In case you missed it, I am moving! And it is hard! Change is hard for me in general as I think it is with many, and my housing has not been a change I’ve had to endure for over 6 years! This makes it way harder!
Though in this time, I am reminded to cling to the only constant, unchanging source of strength — the Lord. Maybe this is just another way the Lord is wanting my full dependence on Him rather than finding too much favor in any worldly possession.
However, I can’t not share all my sentiments for this sweet home I called my own for a season. So here are my reflections from the last couple of days at 806:
“It’s just a house”.
Well true—but as I sit here on my last night in this house, I can’t help but give a glimpse into why this move is hard and this house is so special to me.
My sweet ode to 806.
Houses are not just homes. They are made homes.
They are blessings from God entrusted to us for stewardship as a way to love well and bring people together.
For over 6 years now, many different roommates and I have made this house a home. We aimed for a home with encouragement, joy, and love honing transparency and grace with one another lifting each other up in the faith.
When I moved into 806, I was still just a mere senior in college. This house was my home through graduation and learning how to adult. It is not an easy transition into adulthood as you are met with more responsibility than you even realize you have to have. First job, bills, and navigating life as an expected “responsible” adult.
There were many seasons of ups and downs, seasons of doubt, seasons of cheer, seasons of change, etc.
But it was always this home to come back to.
When I moved in over 6 years ago, the plan was to live with one of my lifelong very best friends, who was moving back to Nashville after she graduated Auburn (which in and of itself was BALLER cause she and I had never lived together but went through about every other season of life together up until that point!). I had another good friend in nursing school who needed a place to live, and my best friend knew of two other friends to give us a full house of 5.
The 806 OGs, the 806 chicks, and man, was it sweet!
What some of you may not know is that this house has been in my family since my grandfather bought it for him and his family (my mother and her siblings) back in 1960s. My mom grew up here. Then her and her siblings have always owned it, and it has been the home to many different renters. I actually lived here while in 3rd grade while our current house was remodeled.
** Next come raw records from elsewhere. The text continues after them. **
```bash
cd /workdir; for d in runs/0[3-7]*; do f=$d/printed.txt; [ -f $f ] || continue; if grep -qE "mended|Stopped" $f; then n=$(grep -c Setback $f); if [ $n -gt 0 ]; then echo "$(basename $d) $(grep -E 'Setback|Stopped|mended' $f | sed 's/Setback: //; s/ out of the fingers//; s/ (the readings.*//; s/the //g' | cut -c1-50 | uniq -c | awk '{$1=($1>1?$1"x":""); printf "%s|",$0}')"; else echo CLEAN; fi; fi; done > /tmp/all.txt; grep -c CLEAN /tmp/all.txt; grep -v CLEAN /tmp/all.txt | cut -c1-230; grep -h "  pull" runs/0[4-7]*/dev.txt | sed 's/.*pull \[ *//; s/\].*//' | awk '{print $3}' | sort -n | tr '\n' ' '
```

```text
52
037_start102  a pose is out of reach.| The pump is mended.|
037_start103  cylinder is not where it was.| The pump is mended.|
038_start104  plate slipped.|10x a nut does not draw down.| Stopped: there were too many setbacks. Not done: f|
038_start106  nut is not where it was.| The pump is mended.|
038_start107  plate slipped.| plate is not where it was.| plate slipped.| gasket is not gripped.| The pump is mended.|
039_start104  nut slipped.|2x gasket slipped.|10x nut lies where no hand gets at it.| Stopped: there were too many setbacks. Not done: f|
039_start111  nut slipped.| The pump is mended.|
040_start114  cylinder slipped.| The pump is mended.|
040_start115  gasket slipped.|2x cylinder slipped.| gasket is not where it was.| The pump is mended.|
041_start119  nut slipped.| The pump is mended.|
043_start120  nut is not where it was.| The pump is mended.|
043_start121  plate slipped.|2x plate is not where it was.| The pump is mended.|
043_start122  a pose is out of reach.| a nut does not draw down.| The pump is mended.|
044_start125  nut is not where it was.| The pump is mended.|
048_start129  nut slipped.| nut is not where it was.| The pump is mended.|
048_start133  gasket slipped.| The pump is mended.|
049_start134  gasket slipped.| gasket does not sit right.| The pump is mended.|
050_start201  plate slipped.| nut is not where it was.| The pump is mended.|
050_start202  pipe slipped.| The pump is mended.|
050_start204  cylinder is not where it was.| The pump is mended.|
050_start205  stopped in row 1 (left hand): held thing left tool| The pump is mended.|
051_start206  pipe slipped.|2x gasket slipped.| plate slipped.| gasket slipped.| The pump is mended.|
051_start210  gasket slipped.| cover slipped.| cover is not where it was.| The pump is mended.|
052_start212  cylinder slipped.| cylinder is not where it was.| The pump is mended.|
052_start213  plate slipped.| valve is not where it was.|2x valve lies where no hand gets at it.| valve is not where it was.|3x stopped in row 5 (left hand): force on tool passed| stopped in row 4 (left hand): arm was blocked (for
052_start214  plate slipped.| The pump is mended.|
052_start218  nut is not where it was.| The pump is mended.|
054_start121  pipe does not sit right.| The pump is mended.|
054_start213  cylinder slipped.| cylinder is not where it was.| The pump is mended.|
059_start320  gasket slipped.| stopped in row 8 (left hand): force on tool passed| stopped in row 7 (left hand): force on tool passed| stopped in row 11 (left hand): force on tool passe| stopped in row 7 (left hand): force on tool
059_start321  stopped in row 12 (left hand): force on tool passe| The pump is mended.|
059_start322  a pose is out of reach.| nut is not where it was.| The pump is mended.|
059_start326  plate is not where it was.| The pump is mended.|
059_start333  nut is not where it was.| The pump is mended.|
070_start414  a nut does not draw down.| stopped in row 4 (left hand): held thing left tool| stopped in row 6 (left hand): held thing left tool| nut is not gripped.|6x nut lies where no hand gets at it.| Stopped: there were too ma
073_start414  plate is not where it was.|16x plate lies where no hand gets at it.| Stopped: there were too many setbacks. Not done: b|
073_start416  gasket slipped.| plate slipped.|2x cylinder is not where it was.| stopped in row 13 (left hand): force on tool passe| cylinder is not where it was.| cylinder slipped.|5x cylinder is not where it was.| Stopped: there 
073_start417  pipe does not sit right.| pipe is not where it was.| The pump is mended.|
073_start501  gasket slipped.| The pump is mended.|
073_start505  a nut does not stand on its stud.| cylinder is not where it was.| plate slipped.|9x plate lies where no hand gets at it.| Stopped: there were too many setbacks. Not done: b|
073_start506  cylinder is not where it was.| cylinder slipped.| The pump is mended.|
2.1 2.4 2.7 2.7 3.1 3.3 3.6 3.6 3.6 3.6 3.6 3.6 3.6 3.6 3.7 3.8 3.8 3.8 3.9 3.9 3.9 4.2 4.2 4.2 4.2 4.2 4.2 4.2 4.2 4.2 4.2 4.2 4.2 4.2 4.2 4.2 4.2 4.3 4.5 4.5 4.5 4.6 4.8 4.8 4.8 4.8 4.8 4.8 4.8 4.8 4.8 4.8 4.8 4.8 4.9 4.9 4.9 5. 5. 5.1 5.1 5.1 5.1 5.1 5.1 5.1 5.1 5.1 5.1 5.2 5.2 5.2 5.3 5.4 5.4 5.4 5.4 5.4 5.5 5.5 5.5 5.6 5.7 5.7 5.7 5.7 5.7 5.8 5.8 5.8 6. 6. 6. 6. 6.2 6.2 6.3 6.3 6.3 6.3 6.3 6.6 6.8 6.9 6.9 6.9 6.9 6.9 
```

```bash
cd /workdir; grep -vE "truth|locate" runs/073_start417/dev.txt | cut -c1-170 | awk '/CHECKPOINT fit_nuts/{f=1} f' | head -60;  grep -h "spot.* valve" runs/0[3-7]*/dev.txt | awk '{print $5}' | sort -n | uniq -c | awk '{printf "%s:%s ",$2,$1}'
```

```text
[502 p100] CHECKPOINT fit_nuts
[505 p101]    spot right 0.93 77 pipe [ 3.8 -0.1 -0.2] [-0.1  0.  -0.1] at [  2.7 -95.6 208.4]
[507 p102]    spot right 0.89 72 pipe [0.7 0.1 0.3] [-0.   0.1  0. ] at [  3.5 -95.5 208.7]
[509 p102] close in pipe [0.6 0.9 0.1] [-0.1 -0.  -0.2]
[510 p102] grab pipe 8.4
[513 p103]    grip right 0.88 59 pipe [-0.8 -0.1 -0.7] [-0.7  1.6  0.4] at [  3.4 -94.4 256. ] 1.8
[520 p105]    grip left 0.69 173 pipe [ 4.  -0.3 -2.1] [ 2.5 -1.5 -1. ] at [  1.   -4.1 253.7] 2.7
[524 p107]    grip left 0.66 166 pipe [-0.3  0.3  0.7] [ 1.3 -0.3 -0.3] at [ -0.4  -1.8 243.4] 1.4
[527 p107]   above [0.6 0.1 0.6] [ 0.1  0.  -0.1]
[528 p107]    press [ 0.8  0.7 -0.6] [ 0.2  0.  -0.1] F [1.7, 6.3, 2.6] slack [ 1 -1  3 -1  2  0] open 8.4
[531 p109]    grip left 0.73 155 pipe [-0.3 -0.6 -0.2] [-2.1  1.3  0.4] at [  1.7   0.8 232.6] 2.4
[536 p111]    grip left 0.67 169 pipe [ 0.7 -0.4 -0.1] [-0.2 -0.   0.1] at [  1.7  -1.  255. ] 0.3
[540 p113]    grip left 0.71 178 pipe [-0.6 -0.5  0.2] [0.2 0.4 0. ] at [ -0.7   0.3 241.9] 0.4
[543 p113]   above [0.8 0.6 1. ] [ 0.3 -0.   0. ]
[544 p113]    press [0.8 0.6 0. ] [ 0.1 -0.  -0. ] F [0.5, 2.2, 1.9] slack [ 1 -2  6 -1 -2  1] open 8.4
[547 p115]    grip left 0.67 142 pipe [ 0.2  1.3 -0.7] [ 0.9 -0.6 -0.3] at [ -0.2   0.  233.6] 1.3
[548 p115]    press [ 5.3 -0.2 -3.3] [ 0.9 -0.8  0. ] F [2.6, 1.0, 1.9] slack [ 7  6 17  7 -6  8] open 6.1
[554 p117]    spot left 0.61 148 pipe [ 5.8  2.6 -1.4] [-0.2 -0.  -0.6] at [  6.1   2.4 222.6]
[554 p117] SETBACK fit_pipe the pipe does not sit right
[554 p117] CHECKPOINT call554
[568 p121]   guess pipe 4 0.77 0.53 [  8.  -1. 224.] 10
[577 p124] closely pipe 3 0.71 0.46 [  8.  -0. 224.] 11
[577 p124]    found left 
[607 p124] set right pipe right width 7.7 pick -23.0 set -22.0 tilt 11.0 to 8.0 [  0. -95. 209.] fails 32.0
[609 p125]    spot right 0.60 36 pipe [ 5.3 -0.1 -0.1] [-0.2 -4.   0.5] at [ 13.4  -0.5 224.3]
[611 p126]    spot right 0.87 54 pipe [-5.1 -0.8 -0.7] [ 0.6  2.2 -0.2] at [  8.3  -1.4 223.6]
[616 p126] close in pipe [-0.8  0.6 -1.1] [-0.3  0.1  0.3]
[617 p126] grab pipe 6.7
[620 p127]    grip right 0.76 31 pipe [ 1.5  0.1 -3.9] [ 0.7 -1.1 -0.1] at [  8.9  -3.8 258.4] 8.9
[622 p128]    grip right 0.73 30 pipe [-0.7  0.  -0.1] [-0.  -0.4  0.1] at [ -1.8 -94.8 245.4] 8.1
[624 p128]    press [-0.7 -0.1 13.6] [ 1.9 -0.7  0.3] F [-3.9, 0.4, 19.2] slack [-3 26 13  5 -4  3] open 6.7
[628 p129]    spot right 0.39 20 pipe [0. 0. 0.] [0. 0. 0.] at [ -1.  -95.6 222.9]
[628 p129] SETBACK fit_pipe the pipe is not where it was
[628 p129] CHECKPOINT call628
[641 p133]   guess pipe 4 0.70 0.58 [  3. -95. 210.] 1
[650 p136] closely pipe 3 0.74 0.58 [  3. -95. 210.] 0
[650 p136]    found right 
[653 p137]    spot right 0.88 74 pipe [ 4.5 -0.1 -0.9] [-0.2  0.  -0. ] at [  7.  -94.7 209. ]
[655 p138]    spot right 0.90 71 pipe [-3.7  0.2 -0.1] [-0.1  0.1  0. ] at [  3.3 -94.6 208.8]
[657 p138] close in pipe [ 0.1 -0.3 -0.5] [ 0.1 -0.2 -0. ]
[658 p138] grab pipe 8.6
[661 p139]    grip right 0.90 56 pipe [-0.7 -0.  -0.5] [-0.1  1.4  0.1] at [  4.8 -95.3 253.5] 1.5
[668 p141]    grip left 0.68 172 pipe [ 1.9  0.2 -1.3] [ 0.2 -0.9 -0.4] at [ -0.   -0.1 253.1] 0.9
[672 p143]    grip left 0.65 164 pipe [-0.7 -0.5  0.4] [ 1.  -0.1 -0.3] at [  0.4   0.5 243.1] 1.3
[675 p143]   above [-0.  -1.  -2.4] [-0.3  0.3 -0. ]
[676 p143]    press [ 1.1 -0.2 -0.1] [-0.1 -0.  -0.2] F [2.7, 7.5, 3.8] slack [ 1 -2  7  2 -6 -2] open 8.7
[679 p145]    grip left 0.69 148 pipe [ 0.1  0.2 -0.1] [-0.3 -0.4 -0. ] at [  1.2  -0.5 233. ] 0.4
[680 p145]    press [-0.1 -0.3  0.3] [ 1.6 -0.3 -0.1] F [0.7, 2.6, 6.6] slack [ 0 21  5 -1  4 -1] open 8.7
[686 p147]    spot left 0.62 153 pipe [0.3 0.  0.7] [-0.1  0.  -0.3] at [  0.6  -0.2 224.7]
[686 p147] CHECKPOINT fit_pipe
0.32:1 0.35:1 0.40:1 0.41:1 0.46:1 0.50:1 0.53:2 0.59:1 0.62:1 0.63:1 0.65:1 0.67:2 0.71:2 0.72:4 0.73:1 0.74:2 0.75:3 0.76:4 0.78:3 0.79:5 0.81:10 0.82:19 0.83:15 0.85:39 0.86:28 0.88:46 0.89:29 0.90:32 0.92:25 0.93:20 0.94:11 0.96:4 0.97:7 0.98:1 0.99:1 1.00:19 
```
SO here’s the why behind my sentiments —- This house I was working to make a home was amongst walls of roots I did not sow—the Godly, optimistic house I hoped to make a home had once had that same ambiance in the walls before me.
There have been many of friends in and out as my roommates (for a few years being my cousin, whose mom also owns the house, and she is literally like my sister who knows me inside and out!) since originally moving in, but it stayed a home with roots that ran deep, stayed steady for many new coats of “paint” in new people and new memories, and always reminded me of where I came from – the hardworking, selfless, loving, God-filled values centered on God and family.
A truth from scripture my dad always shares, “We drink from wells we did not dig, we sit in the shade of trees we did not plant, and we build on foundations we did not lay” – Deuteronomy 6:11.
I lived among walls I did not paint, and I added my own coats of “paint” but with the same values as the ones before me. This made for a very special home. My home for over 6 years. Now, this home will become a blessing to another.
Here’s to new beginnings, and making my new house a home. There are more seeds to be planted.
But may this house– sweet 806– continue to be a house which honors the Lord and brings heaven to earth. It has certainly been my slice of Heaven.
Thank you Jesus for 806. And thank you to my mom and her siblings for the many years they allowed me to steward this house by the ways they taught me.
What a house. What great memories. My sweet 806.